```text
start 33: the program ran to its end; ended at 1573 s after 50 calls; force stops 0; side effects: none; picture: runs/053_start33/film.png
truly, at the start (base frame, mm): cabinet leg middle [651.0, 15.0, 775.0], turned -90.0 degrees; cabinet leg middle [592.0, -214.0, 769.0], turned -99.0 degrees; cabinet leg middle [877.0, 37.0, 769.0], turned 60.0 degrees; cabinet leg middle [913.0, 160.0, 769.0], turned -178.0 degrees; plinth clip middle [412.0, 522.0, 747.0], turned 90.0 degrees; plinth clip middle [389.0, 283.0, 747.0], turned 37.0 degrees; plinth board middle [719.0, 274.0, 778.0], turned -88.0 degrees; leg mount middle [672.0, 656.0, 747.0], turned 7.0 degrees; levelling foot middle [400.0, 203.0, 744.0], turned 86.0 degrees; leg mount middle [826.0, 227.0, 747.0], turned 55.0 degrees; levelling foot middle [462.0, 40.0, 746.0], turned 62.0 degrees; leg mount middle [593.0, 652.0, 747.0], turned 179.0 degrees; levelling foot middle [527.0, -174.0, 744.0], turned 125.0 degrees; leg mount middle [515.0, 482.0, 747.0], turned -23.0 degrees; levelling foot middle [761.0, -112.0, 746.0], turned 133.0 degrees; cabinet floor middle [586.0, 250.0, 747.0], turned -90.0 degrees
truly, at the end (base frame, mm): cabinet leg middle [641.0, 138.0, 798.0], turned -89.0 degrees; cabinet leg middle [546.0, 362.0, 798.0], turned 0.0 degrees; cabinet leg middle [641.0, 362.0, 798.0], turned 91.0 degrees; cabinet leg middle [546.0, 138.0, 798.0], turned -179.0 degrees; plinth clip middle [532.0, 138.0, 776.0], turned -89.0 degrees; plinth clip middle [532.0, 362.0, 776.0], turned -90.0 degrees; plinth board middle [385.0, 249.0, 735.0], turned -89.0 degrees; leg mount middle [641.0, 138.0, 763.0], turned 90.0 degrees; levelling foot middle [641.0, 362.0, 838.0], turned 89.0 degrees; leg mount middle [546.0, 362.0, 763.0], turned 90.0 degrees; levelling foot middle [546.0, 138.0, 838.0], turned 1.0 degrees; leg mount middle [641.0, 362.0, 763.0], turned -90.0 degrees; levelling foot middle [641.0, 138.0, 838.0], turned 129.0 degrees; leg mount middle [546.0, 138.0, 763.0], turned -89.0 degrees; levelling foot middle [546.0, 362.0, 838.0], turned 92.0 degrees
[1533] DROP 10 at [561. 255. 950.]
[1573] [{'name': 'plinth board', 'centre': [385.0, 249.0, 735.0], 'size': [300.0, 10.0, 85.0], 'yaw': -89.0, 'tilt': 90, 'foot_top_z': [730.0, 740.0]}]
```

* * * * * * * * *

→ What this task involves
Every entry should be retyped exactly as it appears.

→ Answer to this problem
```text
start 33: the program ran to its end; ended at 1573 s after 50 calls; force stops 0; side effects: none; picture: runs/053_start33/film.png
truly, at the start (base frame, mm): cabinet leg middle [651.0, 15.0, 775.0], turned -90.0 degrees; cabinet leg middle [592.0, -214.0, 769.0], turned -99.0 degrees; cabinet leg middle [877.0, 37.0, 769.0], turned 60.0 degrees; cabinet leg middle [913.0, 160.0, 769.0], turned -178.0 degrees; plinth clip middle [412.0, 522.0, 747.0], turned 90.0 degrees; plinth clip middle [389.0, 283.0, 747.0], turned 37.0 degrees; plinth board middle [719.0, 274.0, 778.0], turned -88.0 degrees; leg mount middle [672.0, 656.0, 747.0], turned 7.0 degrees; levelling foot middle [400.0, 203.0, 744.0], turned 86.0 degrees; leg mount middle [826.0, 227.0, 747.0], turned 55.0 degrees; levelling foot middle [462.0, 40.0, 746.0], turned 62.0 degrees; leg mount middle [593.0, 652.0, 747.0], turned 179.0 degrees; levelling foot middle [527.0, -174.0, 744.0], turned 125.0 degrees; leg mount middle [515.0, 482.0, 747.0], turned -23.0 degrees; levelling foot middle [761.0, -112.0, 746.0], turned 133.0 degrees; cabinet floor middle [586.0, 250.0, 747.0], turned -90.0 degrees
truly, at the end (base frame, mm): cabinet leg middle [641.0, 138.0, 798.0], turned -89.0 degrees; cabinet leg middle [546.0, 362.0, 798.0], turned 0.0 degrees; cabinet leg middle [641.0, 362.0, 798.0], turned 91.0 degrees; cabinet leg middle [546.0, 138.0, 798.0], turned -179.0 degrees; plinth clip middle [532.0, 138.0, 776.0], turned -89.0 degrees; plinth clip middle [532.0, 362.0, 776.0], turned -90.0 degrees; plinth board middle [385.0, 249.0, 735.0], turned -89.0 degrees; leg mount middle [641.0, 138.0, 763.0], turned 90.0 degrees; levelling foot middle [641.0, 362.0, 838.0], turned 89.0 degrees; leg mount middle [546.0, 362.0, 763.0], turned 90.0 degrees; levelling foot middle [546.0, 138.0, 838.0], turned 1.0 degrees; leg mount middle [641.0, 362.0, 763.0], turned -90.0 degrees; levelling foot middle [641.0, 138.0, 838.0], turned 129.0 degrees; leg mount middle [546.0, 138.0, 763.0], turned -89.0 degrees; levelling foot middle [546.0, 362.0, 838.0], turned 92.0 degrees
[1533] DROP 10 at [561. 255. 950.]
[1573] [{'name': 'plinth board', 'centre': [385.0, 249.0, 735.0], 'size': [300.0, 10.0, 85.0], 'yaw': -89.0, 'tilt': 90, 'foot_top_z': [730.0, 740.0]}]
```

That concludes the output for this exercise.